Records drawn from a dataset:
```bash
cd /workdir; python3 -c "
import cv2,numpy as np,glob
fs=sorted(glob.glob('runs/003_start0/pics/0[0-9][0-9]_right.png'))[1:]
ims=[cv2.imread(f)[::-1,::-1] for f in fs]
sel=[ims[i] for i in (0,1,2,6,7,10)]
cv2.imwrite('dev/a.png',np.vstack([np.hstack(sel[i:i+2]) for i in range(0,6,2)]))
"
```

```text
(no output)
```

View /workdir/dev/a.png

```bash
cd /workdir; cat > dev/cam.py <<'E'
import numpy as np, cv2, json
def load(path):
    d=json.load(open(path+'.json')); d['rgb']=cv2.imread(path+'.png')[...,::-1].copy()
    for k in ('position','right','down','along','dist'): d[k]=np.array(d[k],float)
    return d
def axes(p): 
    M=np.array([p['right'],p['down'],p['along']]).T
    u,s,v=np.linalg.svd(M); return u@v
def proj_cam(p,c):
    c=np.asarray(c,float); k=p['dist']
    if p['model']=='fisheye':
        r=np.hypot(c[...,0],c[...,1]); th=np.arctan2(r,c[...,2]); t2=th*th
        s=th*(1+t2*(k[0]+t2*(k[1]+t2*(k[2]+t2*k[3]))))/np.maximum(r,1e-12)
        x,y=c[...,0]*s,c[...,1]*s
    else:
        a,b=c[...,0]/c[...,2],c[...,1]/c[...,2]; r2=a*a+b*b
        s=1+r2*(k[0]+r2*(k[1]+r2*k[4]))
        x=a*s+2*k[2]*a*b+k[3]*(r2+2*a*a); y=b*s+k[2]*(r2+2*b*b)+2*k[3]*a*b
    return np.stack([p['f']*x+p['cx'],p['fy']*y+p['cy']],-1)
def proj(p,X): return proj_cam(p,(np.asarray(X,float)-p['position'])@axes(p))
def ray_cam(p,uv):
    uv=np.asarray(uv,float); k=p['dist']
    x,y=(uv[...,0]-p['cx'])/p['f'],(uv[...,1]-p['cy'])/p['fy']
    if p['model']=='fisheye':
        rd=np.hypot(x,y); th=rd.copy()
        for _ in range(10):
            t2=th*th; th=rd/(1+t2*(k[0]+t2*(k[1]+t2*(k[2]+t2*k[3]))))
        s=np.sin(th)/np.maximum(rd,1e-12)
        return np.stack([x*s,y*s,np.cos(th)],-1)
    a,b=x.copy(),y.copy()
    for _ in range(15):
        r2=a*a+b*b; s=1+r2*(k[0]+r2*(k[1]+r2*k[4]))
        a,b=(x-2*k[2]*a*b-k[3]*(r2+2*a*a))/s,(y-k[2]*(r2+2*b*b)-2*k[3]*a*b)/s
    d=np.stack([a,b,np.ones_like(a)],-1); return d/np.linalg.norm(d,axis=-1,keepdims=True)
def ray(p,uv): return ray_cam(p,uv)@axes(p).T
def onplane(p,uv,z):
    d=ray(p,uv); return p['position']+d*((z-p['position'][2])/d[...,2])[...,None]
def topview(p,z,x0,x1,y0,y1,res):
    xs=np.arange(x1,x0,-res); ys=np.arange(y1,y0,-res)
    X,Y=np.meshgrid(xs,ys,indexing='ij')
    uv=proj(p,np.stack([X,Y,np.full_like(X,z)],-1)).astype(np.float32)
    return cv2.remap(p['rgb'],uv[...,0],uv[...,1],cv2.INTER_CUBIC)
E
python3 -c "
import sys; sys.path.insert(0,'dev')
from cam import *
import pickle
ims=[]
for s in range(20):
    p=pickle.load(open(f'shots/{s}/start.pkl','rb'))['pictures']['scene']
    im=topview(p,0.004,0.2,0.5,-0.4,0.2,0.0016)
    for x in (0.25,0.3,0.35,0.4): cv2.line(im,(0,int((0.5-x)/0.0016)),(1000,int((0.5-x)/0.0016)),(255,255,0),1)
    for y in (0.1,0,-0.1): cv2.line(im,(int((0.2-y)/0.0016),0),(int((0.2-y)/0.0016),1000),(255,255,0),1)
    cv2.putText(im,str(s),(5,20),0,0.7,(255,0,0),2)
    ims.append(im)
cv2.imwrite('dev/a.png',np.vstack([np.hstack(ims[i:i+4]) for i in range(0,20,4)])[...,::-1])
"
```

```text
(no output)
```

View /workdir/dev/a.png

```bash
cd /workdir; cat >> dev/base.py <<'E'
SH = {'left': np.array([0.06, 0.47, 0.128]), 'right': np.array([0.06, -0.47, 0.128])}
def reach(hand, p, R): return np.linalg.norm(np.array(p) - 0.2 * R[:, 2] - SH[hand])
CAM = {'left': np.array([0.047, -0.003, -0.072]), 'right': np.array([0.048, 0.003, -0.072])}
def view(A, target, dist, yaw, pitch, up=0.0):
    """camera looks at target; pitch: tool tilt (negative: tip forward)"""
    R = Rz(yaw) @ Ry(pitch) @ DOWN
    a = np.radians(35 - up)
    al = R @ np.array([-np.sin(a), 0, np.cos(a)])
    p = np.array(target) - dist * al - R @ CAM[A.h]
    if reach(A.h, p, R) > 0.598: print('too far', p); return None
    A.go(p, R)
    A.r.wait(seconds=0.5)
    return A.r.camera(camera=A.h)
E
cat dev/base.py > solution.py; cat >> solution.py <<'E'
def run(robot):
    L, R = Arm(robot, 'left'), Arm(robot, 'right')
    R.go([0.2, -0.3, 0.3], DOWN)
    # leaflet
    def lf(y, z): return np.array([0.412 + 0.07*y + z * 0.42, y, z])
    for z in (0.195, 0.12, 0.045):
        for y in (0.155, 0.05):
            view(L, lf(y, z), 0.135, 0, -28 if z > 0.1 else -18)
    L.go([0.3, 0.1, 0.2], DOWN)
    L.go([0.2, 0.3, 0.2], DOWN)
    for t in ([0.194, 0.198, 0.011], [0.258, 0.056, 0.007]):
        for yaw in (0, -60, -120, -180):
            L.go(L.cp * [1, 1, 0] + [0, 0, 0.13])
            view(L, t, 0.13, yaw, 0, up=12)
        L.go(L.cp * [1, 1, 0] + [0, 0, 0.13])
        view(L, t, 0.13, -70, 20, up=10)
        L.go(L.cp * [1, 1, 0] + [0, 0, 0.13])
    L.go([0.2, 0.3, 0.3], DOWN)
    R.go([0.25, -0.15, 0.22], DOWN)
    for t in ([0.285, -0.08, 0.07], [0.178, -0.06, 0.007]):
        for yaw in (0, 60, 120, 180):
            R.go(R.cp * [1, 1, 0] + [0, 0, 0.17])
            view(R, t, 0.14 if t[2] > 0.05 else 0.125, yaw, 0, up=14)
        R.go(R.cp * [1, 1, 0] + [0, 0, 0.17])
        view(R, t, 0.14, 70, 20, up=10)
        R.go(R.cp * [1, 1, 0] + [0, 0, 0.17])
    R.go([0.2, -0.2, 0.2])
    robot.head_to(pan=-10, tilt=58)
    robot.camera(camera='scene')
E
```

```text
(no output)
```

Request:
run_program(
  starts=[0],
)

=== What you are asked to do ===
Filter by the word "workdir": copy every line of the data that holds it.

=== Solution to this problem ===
cd /workdir; python3 -c "
View /workdir/dev/a.png
cd /workdir; cat > dev/cam.py <<'E'
View /workdir/dev/a.png
cd /workdir; cat >> dev/base.py <<'E'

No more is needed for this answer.